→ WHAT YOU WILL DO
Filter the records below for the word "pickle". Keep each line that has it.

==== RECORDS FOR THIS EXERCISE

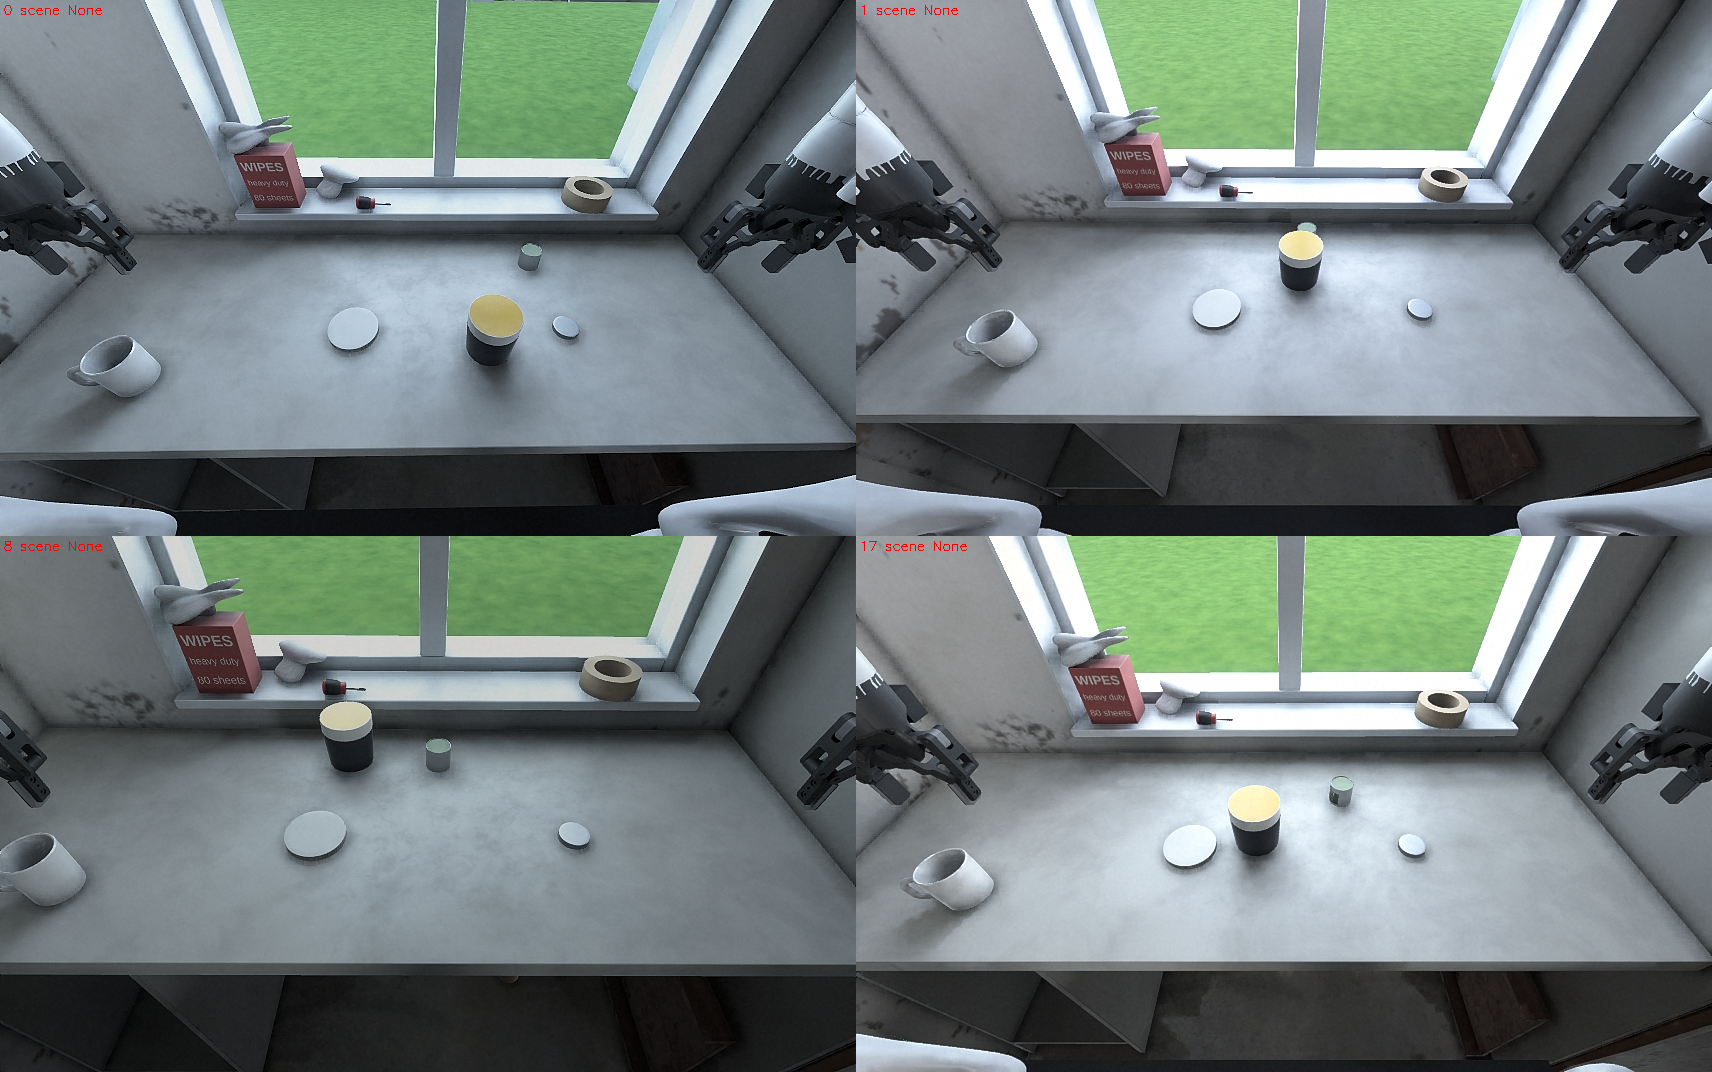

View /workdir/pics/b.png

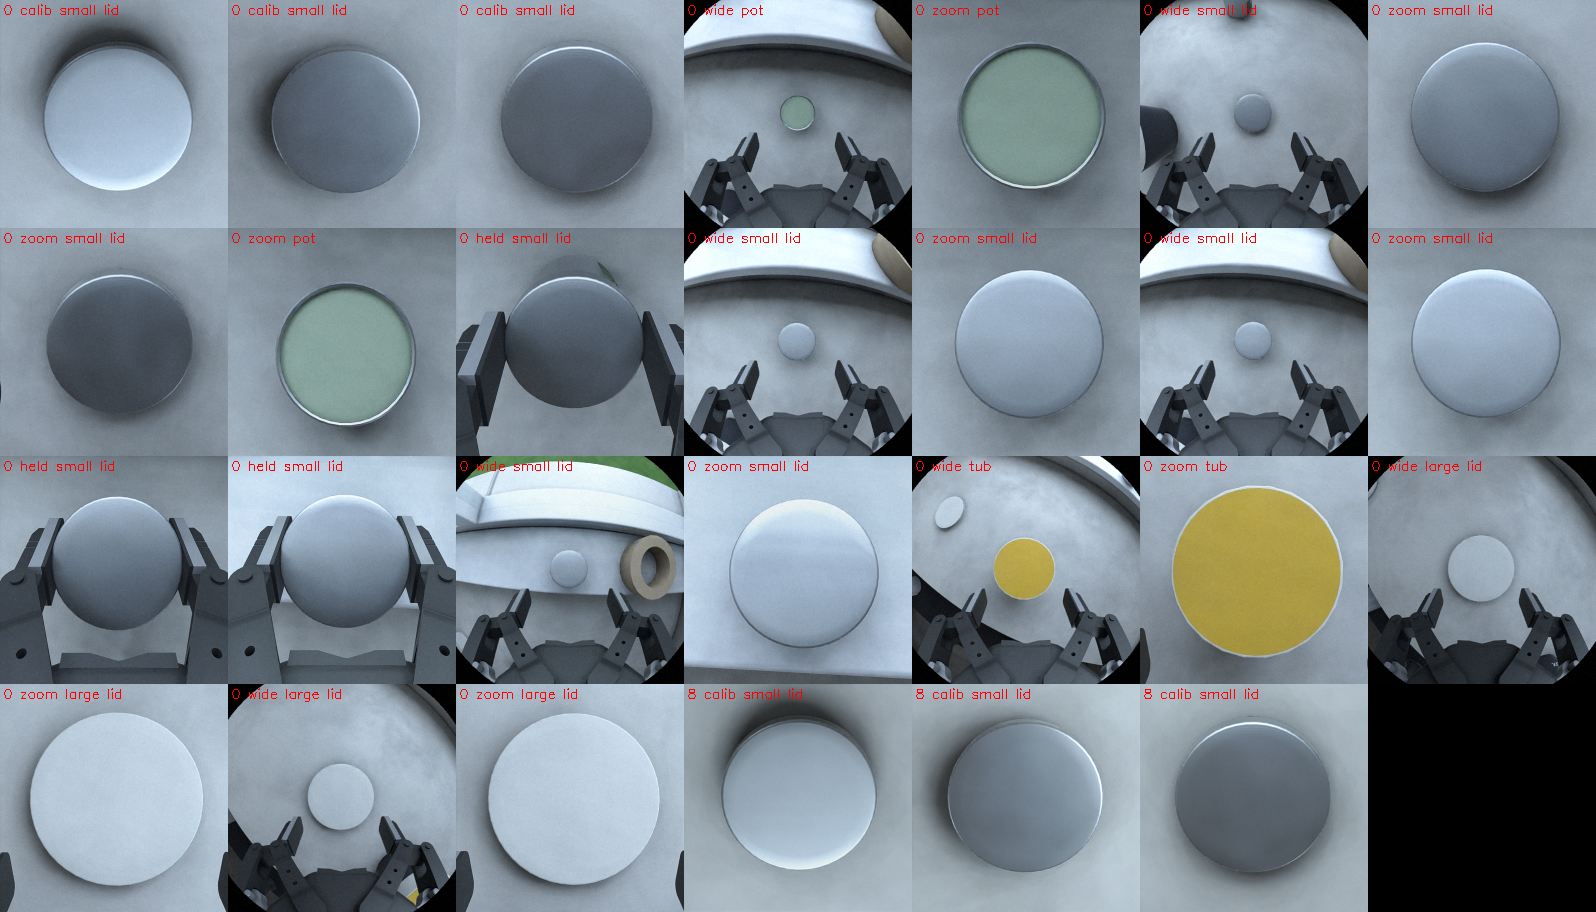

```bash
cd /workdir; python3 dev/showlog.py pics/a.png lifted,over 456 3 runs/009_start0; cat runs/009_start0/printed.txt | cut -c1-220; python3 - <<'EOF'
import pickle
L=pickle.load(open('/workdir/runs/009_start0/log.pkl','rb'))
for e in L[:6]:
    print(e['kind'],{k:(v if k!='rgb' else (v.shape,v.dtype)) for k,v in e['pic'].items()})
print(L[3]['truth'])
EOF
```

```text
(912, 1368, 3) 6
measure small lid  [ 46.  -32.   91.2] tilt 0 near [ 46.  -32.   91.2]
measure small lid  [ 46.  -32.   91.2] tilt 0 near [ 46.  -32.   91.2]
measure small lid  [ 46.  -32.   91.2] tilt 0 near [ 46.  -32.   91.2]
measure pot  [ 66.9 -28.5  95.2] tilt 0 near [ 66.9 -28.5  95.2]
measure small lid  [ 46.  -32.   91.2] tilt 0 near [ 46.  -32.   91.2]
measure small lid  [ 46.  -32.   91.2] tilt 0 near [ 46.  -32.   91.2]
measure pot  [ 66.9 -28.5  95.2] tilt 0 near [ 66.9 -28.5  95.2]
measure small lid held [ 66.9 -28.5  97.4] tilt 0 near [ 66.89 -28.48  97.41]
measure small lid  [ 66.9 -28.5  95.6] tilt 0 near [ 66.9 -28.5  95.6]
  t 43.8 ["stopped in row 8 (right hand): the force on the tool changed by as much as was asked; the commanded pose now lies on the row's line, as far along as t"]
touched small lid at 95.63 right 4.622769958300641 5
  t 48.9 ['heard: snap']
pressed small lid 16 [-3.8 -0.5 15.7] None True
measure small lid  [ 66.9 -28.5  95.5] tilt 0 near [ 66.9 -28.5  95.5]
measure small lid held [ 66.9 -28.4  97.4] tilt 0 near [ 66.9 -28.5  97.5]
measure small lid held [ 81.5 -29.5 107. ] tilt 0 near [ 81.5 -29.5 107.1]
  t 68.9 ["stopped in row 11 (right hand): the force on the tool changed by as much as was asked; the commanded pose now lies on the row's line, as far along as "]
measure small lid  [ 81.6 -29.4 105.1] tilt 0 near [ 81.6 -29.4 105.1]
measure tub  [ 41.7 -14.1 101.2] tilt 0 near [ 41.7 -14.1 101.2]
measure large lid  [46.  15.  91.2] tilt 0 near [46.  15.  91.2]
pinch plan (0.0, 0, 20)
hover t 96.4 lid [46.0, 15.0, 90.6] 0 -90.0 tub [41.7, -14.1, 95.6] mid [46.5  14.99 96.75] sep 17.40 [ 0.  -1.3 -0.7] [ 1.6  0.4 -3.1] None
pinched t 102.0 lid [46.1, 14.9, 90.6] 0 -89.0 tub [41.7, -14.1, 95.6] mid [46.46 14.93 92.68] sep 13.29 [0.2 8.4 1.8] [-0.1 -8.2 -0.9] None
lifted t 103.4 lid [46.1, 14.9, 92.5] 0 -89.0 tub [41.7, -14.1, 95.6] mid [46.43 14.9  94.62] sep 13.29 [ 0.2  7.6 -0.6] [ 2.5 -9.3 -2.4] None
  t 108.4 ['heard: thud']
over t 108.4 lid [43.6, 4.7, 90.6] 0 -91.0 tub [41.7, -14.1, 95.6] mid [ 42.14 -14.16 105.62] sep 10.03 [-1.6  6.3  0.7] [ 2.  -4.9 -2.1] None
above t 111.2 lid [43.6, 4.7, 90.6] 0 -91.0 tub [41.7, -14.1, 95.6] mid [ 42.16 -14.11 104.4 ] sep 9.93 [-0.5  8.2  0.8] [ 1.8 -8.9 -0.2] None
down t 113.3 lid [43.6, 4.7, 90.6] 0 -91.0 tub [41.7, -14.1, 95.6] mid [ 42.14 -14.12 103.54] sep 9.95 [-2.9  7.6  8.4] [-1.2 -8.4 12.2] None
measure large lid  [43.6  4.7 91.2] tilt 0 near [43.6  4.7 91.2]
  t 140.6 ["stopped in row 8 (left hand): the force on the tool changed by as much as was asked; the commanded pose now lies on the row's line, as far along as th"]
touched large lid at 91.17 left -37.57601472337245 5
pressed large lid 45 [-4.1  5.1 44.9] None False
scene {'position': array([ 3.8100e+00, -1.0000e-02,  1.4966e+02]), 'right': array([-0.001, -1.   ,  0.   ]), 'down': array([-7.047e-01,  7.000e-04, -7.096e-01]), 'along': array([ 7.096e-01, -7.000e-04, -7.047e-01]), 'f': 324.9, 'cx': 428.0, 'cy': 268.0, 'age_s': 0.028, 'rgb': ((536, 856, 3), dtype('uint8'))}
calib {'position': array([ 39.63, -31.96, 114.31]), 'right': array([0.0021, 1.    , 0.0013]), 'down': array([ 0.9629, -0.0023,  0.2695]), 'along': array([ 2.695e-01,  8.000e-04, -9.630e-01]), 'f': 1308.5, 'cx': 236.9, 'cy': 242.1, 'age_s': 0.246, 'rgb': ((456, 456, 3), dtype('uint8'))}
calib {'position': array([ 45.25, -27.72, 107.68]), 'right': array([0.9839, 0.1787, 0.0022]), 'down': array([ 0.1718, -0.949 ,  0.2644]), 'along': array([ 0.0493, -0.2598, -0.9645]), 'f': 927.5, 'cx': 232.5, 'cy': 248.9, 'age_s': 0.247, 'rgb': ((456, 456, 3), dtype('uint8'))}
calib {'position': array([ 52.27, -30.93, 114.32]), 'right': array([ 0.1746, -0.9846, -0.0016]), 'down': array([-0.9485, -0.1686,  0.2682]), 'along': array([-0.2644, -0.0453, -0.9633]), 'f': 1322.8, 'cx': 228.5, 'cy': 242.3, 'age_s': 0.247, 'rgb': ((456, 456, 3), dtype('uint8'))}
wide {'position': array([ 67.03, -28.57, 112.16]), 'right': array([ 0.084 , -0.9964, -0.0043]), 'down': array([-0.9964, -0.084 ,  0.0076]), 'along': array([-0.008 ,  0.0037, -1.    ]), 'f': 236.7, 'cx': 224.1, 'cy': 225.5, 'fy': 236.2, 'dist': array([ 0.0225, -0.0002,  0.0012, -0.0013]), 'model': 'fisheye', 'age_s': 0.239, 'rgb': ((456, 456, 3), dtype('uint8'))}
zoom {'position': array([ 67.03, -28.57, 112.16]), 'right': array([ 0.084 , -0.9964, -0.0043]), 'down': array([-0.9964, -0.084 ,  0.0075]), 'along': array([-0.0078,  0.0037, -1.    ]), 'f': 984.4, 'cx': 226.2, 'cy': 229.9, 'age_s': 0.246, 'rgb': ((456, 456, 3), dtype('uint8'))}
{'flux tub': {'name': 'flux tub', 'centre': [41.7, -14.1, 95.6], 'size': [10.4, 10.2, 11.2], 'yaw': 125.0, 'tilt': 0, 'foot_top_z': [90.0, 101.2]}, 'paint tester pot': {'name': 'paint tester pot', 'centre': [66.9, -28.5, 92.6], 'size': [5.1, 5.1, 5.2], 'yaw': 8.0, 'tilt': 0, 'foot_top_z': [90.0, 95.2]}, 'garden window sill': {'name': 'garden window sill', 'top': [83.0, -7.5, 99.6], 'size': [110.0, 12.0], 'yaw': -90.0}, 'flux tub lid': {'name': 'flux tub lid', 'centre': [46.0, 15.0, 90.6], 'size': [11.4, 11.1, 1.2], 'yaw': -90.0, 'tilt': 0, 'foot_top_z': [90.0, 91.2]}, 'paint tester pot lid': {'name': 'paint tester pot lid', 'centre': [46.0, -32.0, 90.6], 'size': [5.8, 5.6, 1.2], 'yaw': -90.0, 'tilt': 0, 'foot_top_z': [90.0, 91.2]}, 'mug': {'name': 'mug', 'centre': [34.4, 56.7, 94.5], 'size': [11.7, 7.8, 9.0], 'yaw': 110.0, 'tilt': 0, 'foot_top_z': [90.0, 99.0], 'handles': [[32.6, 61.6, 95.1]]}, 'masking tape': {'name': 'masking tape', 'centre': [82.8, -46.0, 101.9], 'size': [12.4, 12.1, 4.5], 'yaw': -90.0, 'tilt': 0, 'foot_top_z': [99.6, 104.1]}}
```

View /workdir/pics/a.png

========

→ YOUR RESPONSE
import pickle
L=pickle.load(open('/workdir/runs/009_start0/log.pkl','rb'))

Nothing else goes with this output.